8 Comments

  1. Hi Thabo, a week or so before my job interview I had the most horrible pain in my back, I was trying to clean up the kids toys off the floor and turned in a weird way and I couldn’t move for days. I was sure I’d have to give up the opportunity. Lucky for me the pain stopped and I was fine. Now five years later and I absolutely love my job, I’ve been given promotions and work with a great team.

    I would not have even considered back pain as a work injury, but after reading your article I can see that if I did get back pain from sitting at my desk, in my case, that it would be a work injury. I am very blessed that our work does encourage us to report issues/injuries and followup and get the help we need. But, I can see if that were not the case, that someone would be worried to report it.

    Informative post! Thanks for sharing!

    • Hi Tara,
      I’m so glad that back pain is no longer an issue for you, and thanks so much for sharing your story. Yes, back pain is a common problem but few people don’t realize that it can be classified as a work injury. I’m glad that you found that this post has brought awareness of back pain as a Return to Work (RTW) issue. Thanks for checking in.

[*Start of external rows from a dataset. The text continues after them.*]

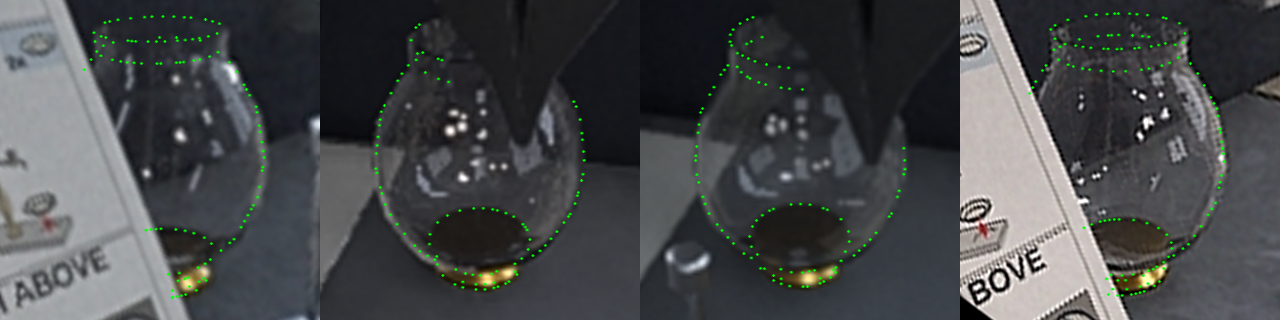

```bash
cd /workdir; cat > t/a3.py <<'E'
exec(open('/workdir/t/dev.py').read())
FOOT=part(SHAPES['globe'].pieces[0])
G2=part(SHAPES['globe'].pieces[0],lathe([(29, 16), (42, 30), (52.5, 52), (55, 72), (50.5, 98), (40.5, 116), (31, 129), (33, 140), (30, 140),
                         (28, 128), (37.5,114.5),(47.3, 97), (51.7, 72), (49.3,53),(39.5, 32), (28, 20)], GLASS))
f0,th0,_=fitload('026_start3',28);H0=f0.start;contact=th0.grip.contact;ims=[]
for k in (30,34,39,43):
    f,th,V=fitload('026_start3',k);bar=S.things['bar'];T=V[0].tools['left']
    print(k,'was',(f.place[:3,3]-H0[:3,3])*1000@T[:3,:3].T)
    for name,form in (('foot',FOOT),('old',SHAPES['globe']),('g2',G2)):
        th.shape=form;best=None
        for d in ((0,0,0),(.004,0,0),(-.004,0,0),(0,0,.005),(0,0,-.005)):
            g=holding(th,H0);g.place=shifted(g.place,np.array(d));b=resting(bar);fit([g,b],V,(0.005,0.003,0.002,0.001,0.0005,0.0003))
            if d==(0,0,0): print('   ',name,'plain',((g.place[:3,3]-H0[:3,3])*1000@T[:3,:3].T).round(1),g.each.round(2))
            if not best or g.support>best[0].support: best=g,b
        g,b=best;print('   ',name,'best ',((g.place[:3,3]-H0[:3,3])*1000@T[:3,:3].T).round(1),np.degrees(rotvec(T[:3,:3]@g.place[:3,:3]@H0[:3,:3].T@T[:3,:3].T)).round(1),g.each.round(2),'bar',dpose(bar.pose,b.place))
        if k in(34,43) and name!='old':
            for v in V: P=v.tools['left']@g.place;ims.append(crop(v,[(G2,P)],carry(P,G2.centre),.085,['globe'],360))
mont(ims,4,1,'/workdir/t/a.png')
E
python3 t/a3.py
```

  2. Thanks for this post this is a really great website and always is loaded with wonderful information. I feel employers should definitely take advantage of what the BDRQ has to offer. Using the BDRQ sounds like it could assist in keeping back issues down and maybe much less work missed or none at all if the person is assessed before the back injury becomes much worse. I have heard comments at work that people are afraid to loose their jobs if they report health issues and if they had something like the BDQR in place maybe it would curb the workers fears. I am thinking about suggesting this to my employer to see if it would be advantages to the company. Do you have any suggestions that may make it easier to present this to my employer?

    • Hi Dena,
      Thanks for the kind words. I’m glad that you found the post useful. I wrote about the BDQR because I think it’s the foundation of the Return to Work programs that we now have, and I always like to go to the source. For practical purposes, however, you’ll want to look at the existing RTW programs and see if there’s any interest at your company. RTW programs save companies money because they include the advice of medical professionals who work with the company to enable injured workers to find alternative work at the same company. So, business still goes on. The modern RTW programs have incorporated much of what the BDRQ was meant to do. As I said, I like to use the original source so people know where the original thinking derived from. I guess it’s my training as a researcher.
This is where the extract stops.